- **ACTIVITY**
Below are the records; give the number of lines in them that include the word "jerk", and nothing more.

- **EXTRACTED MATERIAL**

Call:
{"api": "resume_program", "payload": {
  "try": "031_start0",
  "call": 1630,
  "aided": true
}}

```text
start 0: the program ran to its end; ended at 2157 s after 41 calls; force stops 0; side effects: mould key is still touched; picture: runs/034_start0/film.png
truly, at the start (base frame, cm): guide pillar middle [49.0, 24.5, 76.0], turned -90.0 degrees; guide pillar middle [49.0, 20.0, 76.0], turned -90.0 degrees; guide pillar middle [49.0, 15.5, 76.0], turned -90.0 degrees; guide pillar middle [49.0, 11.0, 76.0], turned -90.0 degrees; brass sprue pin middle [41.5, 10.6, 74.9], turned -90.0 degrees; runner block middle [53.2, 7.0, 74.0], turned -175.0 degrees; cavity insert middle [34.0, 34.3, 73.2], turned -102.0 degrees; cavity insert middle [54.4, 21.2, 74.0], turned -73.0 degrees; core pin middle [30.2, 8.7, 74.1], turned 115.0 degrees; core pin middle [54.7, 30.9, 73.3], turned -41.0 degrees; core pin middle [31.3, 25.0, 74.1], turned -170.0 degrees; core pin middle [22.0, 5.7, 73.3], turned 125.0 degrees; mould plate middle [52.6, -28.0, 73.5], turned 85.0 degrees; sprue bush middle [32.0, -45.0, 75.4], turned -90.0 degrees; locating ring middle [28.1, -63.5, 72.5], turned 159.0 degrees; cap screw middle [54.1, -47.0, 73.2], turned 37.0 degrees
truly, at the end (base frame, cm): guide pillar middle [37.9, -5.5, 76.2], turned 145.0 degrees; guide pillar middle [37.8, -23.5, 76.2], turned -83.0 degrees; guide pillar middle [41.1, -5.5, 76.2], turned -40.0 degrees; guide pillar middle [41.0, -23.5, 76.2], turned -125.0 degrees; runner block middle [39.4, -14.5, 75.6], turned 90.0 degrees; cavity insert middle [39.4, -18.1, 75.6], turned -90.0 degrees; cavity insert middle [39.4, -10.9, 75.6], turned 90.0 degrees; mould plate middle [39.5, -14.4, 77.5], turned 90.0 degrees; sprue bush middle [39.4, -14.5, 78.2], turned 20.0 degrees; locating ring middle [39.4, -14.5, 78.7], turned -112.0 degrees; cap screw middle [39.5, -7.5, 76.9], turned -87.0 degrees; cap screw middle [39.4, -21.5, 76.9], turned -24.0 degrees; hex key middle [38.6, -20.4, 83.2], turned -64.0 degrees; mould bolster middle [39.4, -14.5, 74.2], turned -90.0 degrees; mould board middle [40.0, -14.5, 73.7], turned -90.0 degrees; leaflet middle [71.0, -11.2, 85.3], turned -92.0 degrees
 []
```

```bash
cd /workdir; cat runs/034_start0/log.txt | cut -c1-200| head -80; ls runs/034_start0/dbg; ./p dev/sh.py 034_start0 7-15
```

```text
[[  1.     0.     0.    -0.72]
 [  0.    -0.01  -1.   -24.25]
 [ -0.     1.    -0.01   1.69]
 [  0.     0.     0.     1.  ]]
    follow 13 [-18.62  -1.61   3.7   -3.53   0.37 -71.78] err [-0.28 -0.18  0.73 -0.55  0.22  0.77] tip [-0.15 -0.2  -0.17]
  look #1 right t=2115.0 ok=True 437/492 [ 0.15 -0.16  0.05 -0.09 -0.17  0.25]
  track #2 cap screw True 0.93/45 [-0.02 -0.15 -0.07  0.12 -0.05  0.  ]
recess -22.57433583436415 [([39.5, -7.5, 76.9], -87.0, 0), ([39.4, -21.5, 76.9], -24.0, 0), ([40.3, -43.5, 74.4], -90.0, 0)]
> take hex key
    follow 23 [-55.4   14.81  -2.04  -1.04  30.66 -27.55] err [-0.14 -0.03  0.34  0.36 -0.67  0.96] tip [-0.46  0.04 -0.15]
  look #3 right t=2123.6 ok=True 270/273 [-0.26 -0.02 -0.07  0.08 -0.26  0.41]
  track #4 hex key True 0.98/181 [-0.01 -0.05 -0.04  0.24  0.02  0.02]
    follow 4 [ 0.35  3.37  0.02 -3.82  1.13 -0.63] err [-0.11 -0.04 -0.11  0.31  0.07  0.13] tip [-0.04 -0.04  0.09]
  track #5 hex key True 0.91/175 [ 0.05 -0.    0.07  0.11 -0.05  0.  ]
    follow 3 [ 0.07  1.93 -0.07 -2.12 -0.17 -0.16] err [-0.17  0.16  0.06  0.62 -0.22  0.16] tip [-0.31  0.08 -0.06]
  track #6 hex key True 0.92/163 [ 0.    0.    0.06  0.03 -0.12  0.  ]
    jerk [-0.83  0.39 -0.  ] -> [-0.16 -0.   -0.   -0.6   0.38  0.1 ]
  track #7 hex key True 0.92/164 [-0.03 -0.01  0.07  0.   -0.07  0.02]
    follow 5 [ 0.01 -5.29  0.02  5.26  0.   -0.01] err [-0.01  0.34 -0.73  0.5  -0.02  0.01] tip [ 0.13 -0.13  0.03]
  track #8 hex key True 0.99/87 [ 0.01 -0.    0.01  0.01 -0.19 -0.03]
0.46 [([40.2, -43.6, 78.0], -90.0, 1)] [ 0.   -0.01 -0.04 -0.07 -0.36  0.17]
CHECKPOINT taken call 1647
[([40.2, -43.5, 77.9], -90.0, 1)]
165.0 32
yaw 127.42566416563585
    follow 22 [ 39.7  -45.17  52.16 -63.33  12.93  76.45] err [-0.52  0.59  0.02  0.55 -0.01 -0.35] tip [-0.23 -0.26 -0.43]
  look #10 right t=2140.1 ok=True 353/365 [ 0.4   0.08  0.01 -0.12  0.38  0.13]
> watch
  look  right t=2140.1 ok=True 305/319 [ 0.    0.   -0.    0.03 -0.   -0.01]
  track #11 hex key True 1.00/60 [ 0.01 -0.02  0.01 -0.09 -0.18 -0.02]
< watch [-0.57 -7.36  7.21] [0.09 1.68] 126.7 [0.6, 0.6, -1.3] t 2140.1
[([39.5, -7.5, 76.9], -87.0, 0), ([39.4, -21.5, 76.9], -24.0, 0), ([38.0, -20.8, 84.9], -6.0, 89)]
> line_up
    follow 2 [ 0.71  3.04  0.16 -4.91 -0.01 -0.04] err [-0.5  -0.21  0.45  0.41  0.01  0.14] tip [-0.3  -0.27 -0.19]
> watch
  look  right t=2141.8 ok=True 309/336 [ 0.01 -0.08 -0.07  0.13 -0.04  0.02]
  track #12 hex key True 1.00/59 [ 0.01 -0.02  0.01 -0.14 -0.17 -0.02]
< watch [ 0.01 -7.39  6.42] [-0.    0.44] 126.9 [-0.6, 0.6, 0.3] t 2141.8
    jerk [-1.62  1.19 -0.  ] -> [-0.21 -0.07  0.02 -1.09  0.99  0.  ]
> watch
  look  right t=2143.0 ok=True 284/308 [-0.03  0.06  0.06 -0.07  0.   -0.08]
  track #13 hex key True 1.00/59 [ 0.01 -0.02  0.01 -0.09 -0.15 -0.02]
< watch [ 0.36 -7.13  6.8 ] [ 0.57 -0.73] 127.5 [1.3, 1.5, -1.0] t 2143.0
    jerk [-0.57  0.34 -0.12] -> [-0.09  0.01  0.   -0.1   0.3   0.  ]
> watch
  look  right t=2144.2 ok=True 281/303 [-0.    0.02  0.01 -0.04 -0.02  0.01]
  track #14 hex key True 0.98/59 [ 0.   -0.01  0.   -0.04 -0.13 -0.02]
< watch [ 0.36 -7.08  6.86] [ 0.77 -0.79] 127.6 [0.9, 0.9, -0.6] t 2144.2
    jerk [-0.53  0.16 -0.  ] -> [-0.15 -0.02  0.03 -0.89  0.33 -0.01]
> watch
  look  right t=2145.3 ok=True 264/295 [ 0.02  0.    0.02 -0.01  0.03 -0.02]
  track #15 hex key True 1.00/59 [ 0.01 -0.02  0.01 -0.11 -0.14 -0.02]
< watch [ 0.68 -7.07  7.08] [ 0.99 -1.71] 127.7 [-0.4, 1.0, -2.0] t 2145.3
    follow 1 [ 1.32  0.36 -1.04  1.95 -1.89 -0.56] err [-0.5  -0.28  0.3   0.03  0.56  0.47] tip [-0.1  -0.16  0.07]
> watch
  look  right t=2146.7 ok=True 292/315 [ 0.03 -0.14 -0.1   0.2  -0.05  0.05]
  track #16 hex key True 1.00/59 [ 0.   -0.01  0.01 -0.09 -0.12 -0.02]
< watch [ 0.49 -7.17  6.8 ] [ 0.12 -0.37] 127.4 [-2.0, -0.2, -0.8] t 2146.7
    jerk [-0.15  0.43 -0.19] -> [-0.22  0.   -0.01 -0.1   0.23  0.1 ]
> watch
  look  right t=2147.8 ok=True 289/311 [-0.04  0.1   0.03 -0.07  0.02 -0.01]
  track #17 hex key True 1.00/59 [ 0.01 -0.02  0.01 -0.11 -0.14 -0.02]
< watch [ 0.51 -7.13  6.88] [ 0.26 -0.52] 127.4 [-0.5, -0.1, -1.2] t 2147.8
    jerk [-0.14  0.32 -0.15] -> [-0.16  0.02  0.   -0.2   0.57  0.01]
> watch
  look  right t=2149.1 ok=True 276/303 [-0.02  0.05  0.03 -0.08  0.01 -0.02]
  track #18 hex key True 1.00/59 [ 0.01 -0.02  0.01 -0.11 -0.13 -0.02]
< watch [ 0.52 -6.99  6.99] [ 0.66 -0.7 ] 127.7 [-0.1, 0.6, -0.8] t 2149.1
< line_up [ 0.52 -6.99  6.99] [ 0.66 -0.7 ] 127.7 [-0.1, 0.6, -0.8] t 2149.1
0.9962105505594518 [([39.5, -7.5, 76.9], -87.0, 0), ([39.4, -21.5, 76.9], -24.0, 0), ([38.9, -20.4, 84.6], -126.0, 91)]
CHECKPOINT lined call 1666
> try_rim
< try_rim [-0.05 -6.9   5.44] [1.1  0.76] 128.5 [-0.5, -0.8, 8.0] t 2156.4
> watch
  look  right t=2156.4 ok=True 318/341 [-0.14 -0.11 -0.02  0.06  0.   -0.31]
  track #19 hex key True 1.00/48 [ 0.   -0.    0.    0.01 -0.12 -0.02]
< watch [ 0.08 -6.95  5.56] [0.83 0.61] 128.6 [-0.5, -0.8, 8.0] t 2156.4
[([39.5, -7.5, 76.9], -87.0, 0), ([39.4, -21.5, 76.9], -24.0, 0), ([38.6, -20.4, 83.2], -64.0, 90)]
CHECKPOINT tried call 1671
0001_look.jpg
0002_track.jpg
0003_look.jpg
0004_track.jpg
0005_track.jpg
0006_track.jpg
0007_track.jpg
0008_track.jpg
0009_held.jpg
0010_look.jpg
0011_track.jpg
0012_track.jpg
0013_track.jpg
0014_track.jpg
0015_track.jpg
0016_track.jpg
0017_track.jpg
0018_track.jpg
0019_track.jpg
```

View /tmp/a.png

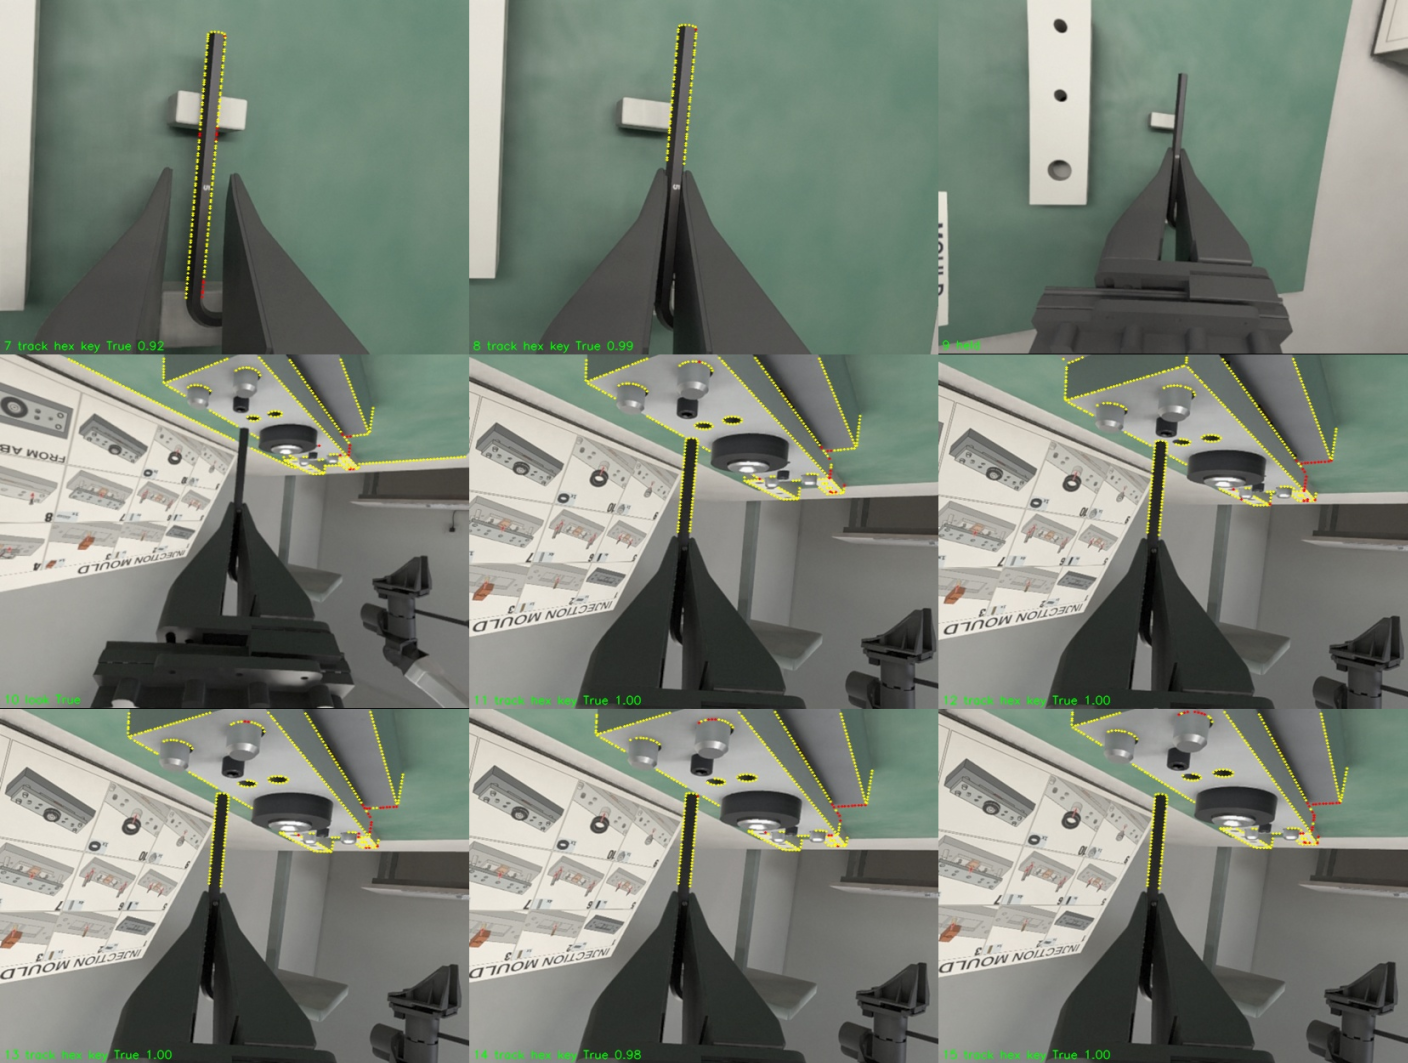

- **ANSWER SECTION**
6